Austin Loomis 11.11.23 at 3:47 am

“I like to believe that people, in the long run, are going to do more to promote peace than our governments. Indeed, I think that people want peace so much that one of these days governments had better get out of the way and let them have it.”
— then-President Dwight D. Eisenhower, Radio and Television Broadcast with then-Prime Minister Harold Macmillan in London, 8/31/59

4

bad Jim 11.11.23 at 6:52 am

Nicholson Baker’s “Human Smoke” is a chronological collection of brief excerpts of texts from the first half of the twentieth century, foregrounding the hopes, disappointments and despair of the pacifist movement, set alongside the fascist bombast which made it clear that pacifism would not suffice as a response, and reporting which made it clear that the Allied strategies of blockade and bombing were crimes against humanity.

The lesson seems to be that war can’t necessarily be avoided. The problem then is how to win, or at least survive. At least some atrocities, like poison gas, have mostly fallen out of favor, though others just as ineffectual continue in use, like bombing civilians.

5

engels 11.11.23 at 10:48 am

Nicholas Soames, a former Conservative minister and a grandson of Winston Churchill, said that while he understood some of the concerns around the march, he had confidence in the police. He stressed that those who died in the first world war died for freedoms such as the right to protest… “These people are coming to demonstrate on a cause which, in anyone’s terms, looks to me like a catastrophe,” he said.
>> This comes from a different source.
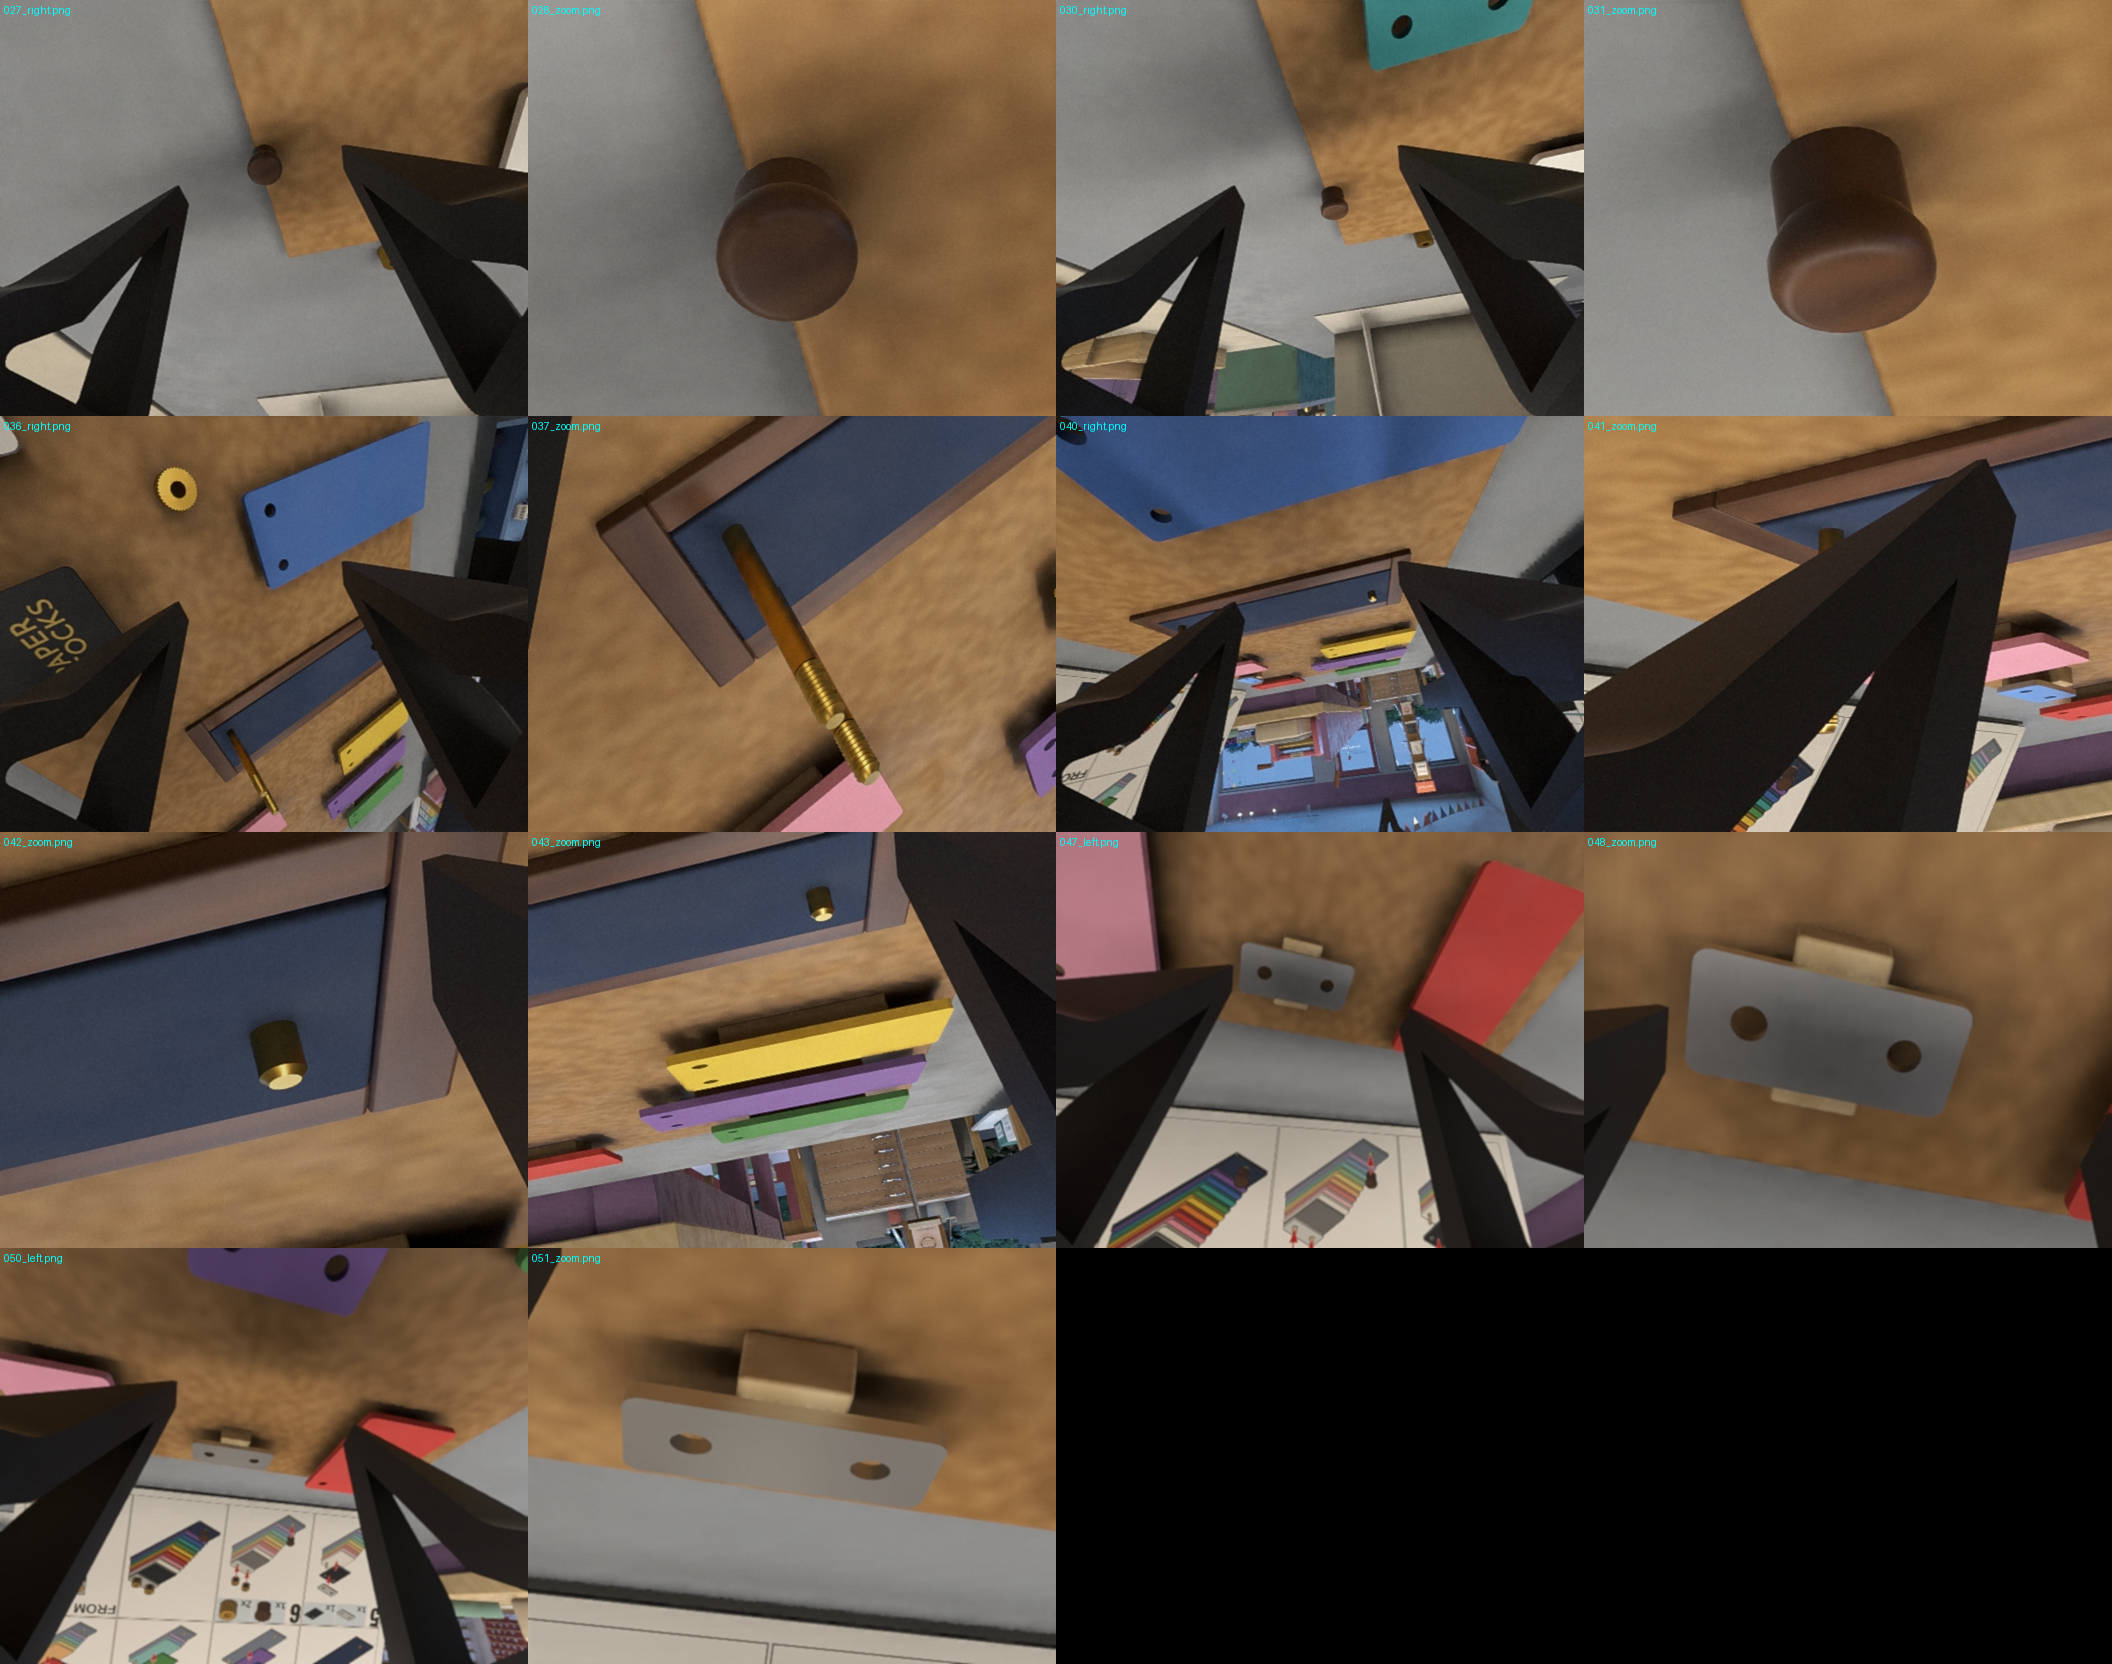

Stressing that “nothing can ever forgive what Hamas did”, Soames went on to call for a ceasefire. “The British government are quite right to support Israel in its moment of agony but surely there comes a moment when the terror that is being dispensed by the Israelis to the [Palestinian] civilians … children dying in great numbers … that the moment really has come for a far greater effort, involving Britain, to secure a ceasefire,” he said. “I think it is the moment for ceasefire – I think that this has gone on enough.”

https://www.theguardian.com/world/2023/nov/11/pro-palestine-march-london-hundreds-thousands-people-armistice-day

6

Batocchio 11.11.23 at 11:57 am

I hear ya. My post this year mostly linked previous posts, because I don’t feel there’s much to write that I haven’t already. I will say I’ve appreciated your past Armistice Day posts and I know others have, too. Best wishes, and peace to us all.

7

hix 11.11.23 at 1:14 pm

It really is more depressing than usual, since the conflicts we never hear about in the media are also getting worse. I was hoping for a different outcome, looking it up.
The deadliest one in 2022 was the one in Ethiopia.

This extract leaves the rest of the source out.